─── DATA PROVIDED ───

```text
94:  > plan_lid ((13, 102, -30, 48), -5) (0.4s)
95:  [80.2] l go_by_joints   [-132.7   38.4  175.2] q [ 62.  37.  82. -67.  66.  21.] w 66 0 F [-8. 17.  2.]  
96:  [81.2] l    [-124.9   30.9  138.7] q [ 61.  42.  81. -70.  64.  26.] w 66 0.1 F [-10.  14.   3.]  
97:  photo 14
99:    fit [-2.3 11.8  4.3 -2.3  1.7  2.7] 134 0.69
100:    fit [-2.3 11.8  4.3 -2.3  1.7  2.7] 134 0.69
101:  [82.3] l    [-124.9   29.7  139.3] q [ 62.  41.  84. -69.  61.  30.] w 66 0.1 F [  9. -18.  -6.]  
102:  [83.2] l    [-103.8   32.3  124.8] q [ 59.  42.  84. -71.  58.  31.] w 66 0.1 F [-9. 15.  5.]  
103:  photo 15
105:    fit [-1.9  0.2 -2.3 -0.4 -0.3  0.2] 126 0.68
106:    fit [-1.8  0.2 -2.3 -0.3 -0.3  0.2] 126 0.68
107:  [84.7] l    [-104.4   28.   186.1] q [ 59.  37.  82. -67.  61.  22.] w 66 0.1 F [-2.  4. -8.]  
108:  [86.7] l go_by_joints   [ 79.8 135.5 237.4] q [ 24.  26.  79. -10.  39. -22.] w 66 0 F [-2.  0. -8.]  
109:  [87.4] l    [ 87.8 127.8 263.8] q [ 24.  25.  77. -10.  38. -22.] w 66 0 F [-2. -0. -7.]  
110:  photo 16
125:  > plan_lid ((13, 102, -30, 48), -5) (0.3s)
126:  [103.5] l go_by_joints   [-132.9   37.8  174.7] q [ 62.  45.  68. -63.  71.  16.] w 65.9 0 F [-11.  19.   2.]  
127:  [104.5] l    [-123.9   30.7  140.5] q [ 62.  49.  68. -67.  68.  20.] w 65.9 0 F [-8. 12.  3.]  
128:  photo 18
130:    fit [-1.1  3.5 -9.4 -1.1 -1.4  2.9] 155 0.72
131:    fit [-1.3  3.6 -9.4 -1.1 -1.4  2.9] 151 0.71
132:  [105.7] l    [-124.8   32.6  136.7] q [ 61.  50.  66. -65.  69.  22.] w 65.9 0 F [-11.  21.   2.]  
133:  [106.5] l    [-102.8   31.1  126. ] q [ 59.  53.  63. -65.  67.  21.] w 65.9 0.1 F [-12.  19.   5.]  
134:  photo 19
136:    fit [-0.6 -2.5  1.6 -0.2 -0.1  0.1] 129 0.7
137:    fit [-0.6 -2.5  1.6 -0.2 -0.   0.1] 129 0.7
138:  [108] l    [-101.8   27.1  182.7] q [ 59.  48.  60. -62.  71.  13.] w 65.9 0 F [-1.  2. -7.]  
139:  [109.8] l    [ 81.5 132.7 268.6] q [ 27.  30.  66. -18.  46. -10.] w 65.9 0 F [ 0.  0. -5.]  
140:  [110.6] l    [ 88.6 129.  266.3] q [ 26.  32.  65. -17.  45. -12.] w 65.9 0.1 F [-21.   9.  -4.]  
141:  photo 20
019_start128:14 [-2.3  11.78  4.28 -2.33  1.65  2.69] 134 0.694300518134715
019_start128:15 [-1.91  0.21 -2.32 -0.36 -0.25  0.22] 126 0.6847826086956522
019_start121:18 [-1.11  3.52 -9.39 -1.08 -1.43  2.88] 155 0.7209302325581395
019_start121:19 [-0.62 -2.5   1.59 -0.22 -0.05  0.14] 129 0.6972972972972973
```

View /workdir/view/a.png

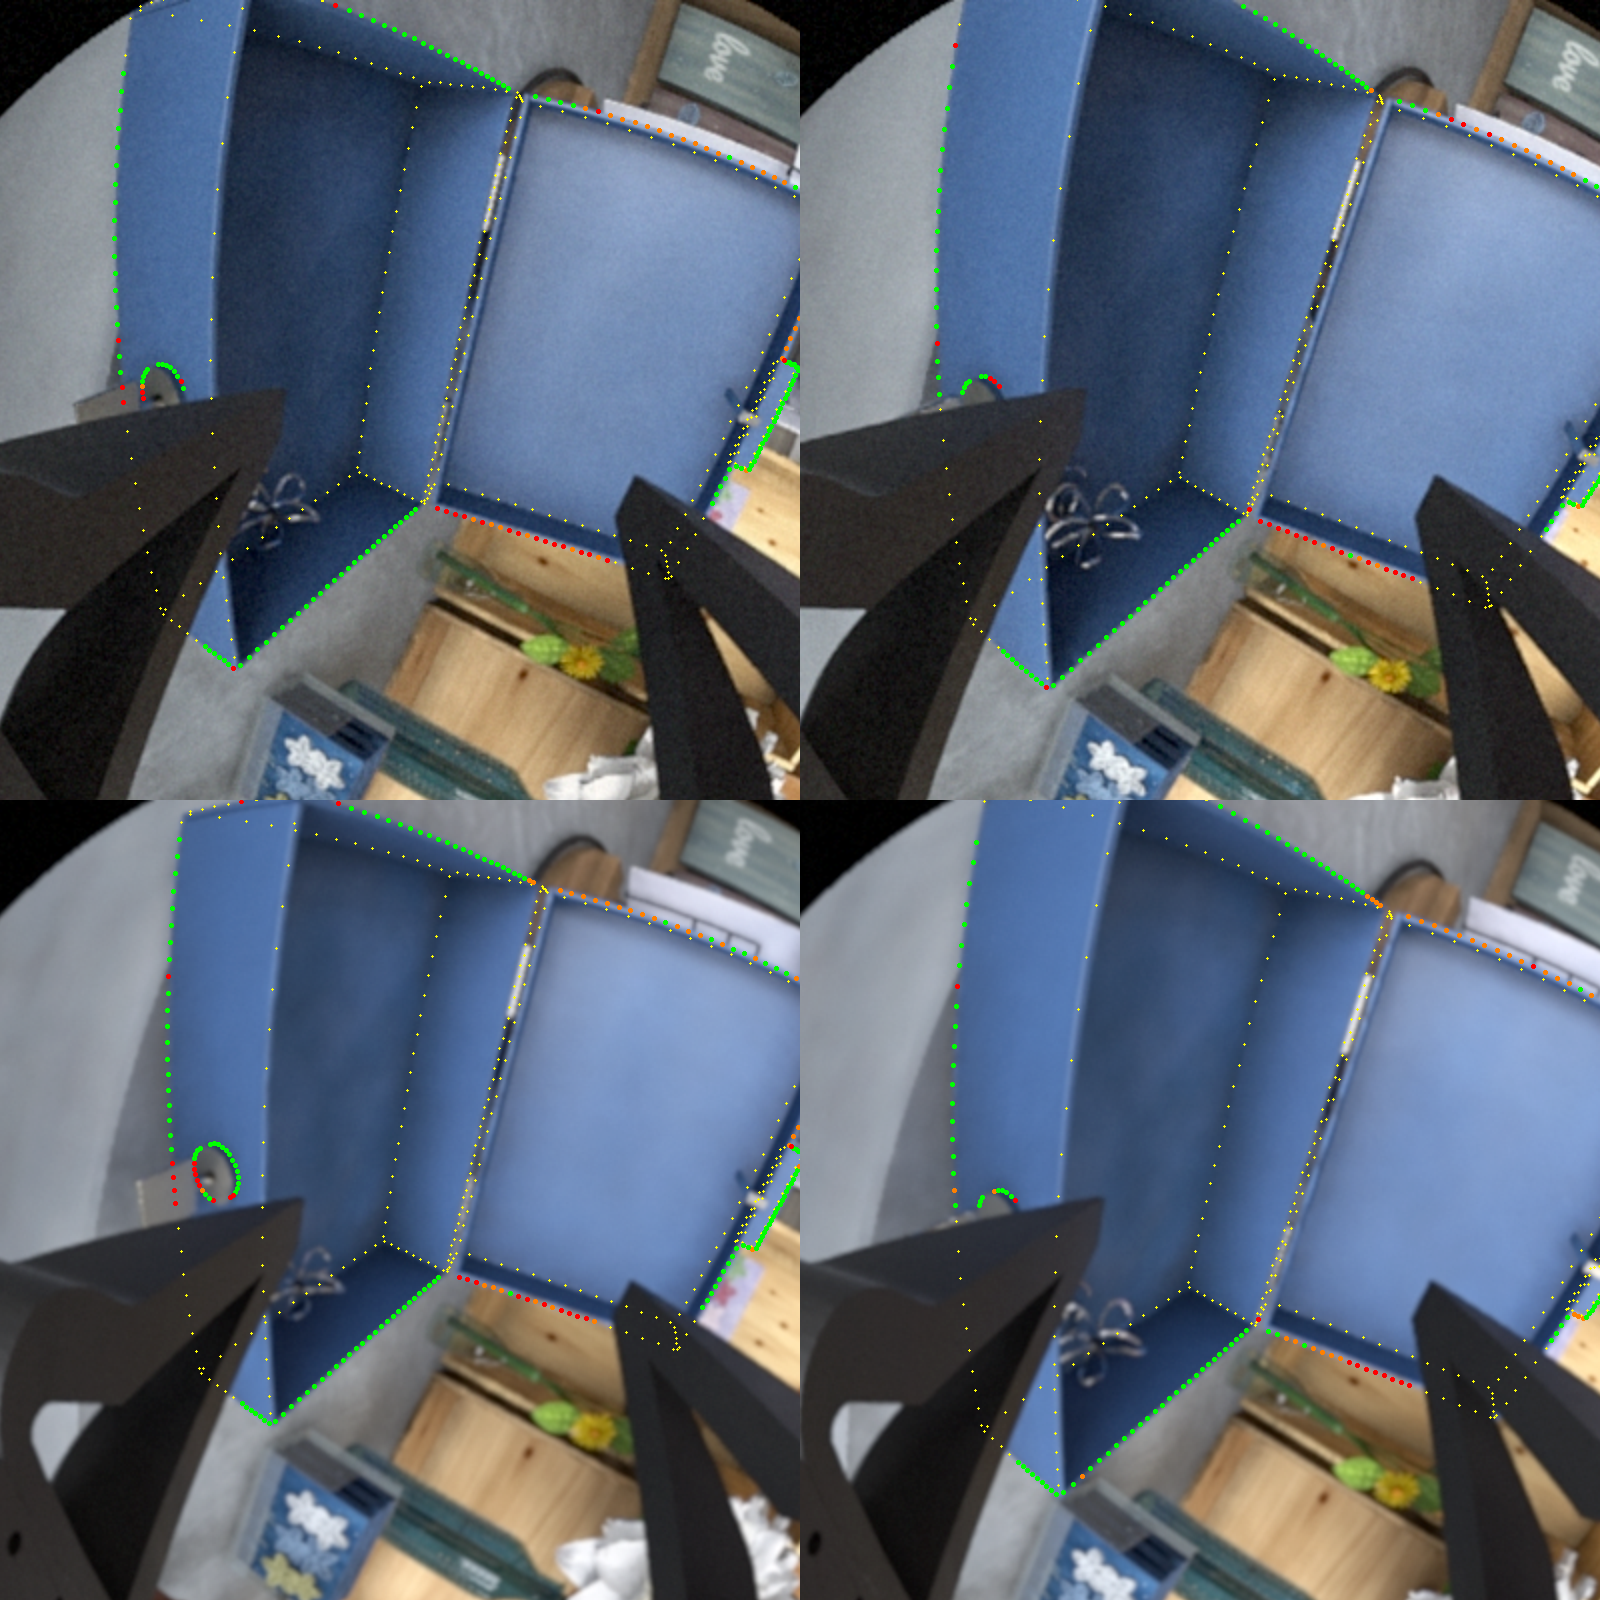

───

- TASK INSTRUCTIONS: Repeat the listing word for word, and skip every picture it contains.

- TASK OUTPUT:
```text
94:  > plan_lid ((13, 102, -30, 48), -5) (0.4s)
95:  [80.2] l go_by_joints   [-132.7   38.4  175.2] q [ 62.  37.  82. -67.  66.  21.] w 66 0 F [-8. 17.  2.]  
96:  [81.2] l    [-124.9   30.9  138.7] q [ 61.  42.  81. -70.  64.  26.] w 66 0.1 F [-10.  14.   3.]  
97:  photo 14
99:    fit [-2.3 11.8  4.3 -2.3  1.7  2.7] 134 0.69
100:    fit [-2.3 11.8  4.3 -2.3  1.7  2.7] 134 0.69
101:  [82.3] l    [-124.9   29.7  139.3] q [ 62.  41.  84. -69.  61.  30.] w 66 0.1 F [  9. -18.  -6.]  
102:  [83.2] l    [-103.8   32.3  124.8] q [ 59.  42.  84. -71.  58.  31.] w 66 0.1 F [-9. 15.  5.]  
103:  photo 15
105:    fit [-1.9  0.2 -2.3 -0.4 -0.3  0.2] 126 0.68
106:    fit [-1.8  0.2 -2.3 -0.3 -0.3  0.2] 126 0.68
107:  [84.7] l    [-104.4   28.   186.1] q [ 59.  37.  82. -67.  61.  22.] w 66 0.1 F [-2.  4. -8.]  
108:  [86.7] l go_by_joints   [ 79.8 135.5 237.4] q [ 24.  26.  79. -10.  39. -22.] w 66 0 F [-2.  0. -8.]  
109:  [87.4] l    [ 87.8 127.8 263.8] q [ 24.  25.  77. -10.  38. -22.] w 66 0 F [-2. -0. -7.]  
110:  photo 16
125:  > plan_lid ((13, 102, -30, 48), -5) (0.3s)
126:  [103.5] l go_by_joints   [-132.9   37.8  174.7] q [ 62.  45.  68. -63.  71.  16.] w 65.9 0 F [-11.  19.   2.]  
127:  [104.5] l    [-123.9   30.7  140.5] q [ 62.  49.  68. -67.  68.  20.] w 65.9 0 F [-8. 12.  3.]  
128:  photo 18
130:    fit [-1.1  3.5 -9.4 -1.1 -1.4  2.9] 155 0.72
131:    fit [-1.3  3.6 -9.4 -1.1 -1.4  2.9] 151 0.71
132:  [105.7] l    [-124.8   32.6  136.7] q [ 61.  50.  66. -65.  69.  22.] w 65.9 0 F [-11.  21.   2.]  
133:  [106.5] l    [-102.8   31.1  126. ] q [ 59.  53.  63. -65.  67.  21.] w 65.9 0.1 F [-12.  19.   5.]  
134:  photo 19
136:    fit [-0.6 -2.5  1.6 -0.2 -0.1  0.1] 129 0.7
137:    fit [-0.6 -2.5  1.6 -0.2 -0.   0.1] 129 0.7
138:  [108] l    [-101.8   27.1  182.7] q [ 59.  48.  60. -62.  71.  13.] w 65.9 0 F [-1.  2. -7.]  
139:  [109.8] l    [ 81.5 132.7 268.6] q [ 27.  30.  66. -18.  46. -10.] w 65.9 0 F [ 0.  0. -5.]  
140:  [110.6] l    [ 88.6 129.  266.3] q [ 26.  32.  65. -17.  45. -12.] w 65.9 0.1 F [-21.   9.  -4.]  
141:  photo 20
019_start128:14 [-2.3  11.78  4.28 -2.33  1.65  2.69] 134 0.694300518134715
019_start128:15 [-1.91  0.21 -2.32 -0.36 -0.25  0.22] 126 0.6847826086956522
019_start121:18 [-1.11  3.52 -9.39 -1.08 -1.43  2.88] 155 0.7209302325581395
019_start121:19 [-0.62 -2.5   1.59 -0.22 -0.05  0.14] 129 0.6972972972972973
```

View /workdir/view/a.png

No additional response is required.